La colocation reste 30% moins chère

Malgré la hausse des loyers, la colocation demeure (peut-être plus pour longtemps) la solution la plus économique pour se loger. Elle serait 30% moins cher qu’une location traditionnelle, toujours  selon le site Appartager.com. D’où l’affluence de la demande. Pour une offre de colocation, 8 candidats seraient en recherche. « Soit 30% de plus qu’en 2014 et 100% de plus qu’en 2012 », indique le site. Les villes de province sont les plus demandées. En tête du classement, Bordeaux (20 colocataires pour une offre), Nantes et Rennes, respectivement à 14 et 13 candidats pour une chambre. Parmi le Top 5 des villes les plus chères, Paris avec 560 €, Annemasse avec 523 €, Cannes avec 517 € ou encore Nice (490 €) et Aix-en-Provence (462 €).

Devant la montée en puissance de la colocation et son manque de reconnaissance juridique, la loi ALUR du 24 mars 2014 a donné une définition à la colocation. Il s’agit de « la location d’un même logement par plusieurs locataires, constituant leur résidence principale et formalisée par la conclusion d’un contrat unique ou de plusieurs contrats entre les locataires et le bailleur ». La loi Macron du 6 août 2015 en exclut toutefois les époux et partenaires liés par un Pacs, mais pas les concubins.
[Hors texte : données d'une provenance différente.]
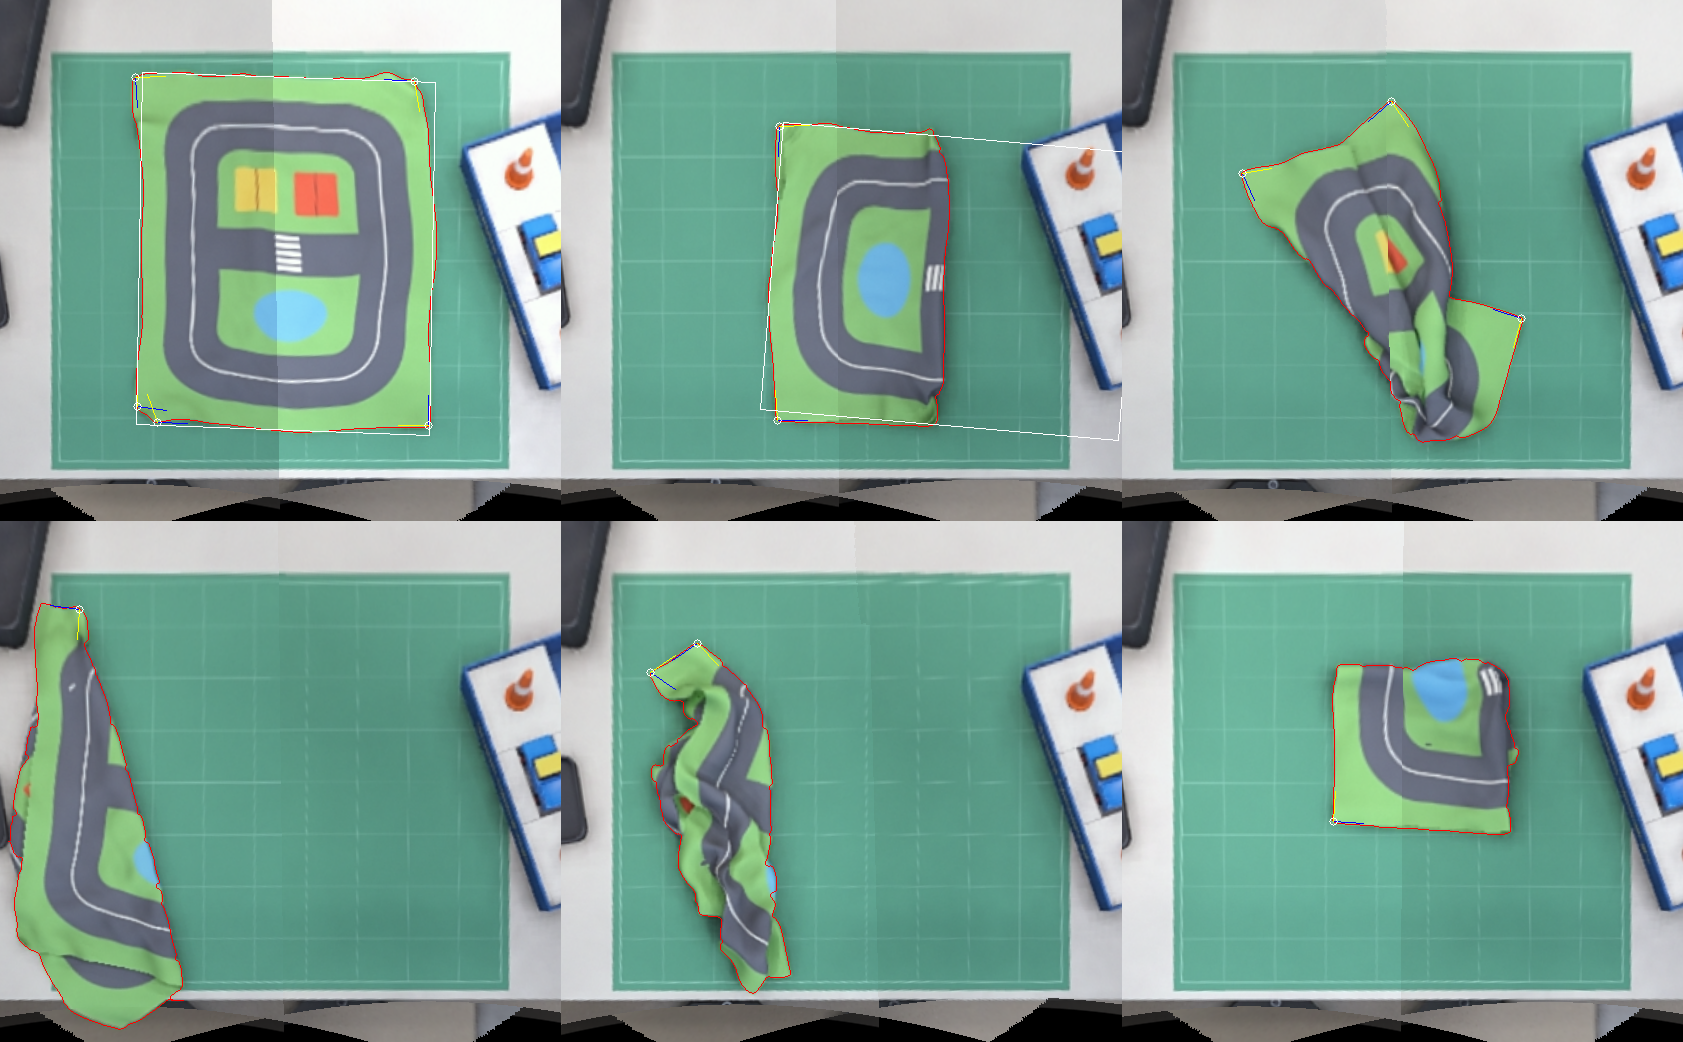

En colocation, le bailleur peut faire signer un contrat unique regroupant tous les colocataires ou un contrat individuel par colocataire. Dans le premier cas, à chaque changement, un avenant est signé avec le colocataire entrant. Dans le second, un nouveau bail est conclu. Le paiement du loyer, des charges et du dépôt de garantie est partagé entre tous les colocataires

 

À savoir

La clause de solidarité permettant au bailleur de réclamer le loyer, les charges et les éventuelles dégradations à n’importe quel colocataire pour la totalité des sommes dues, même s’il a donné congé et s’il n’habite plus le logement, a été modifiée par la loi ALUR.

 

À retenir

Pour tout bail conclu depuis le 27 mars 2014, le colocataire sortant est libéré du paiement du loyer et des charges à la date d’effet du congé si un nouveau colocataire le remplace. À défaut, la solidarité continue à jouer, mais seulement pour une durée de 6 mois.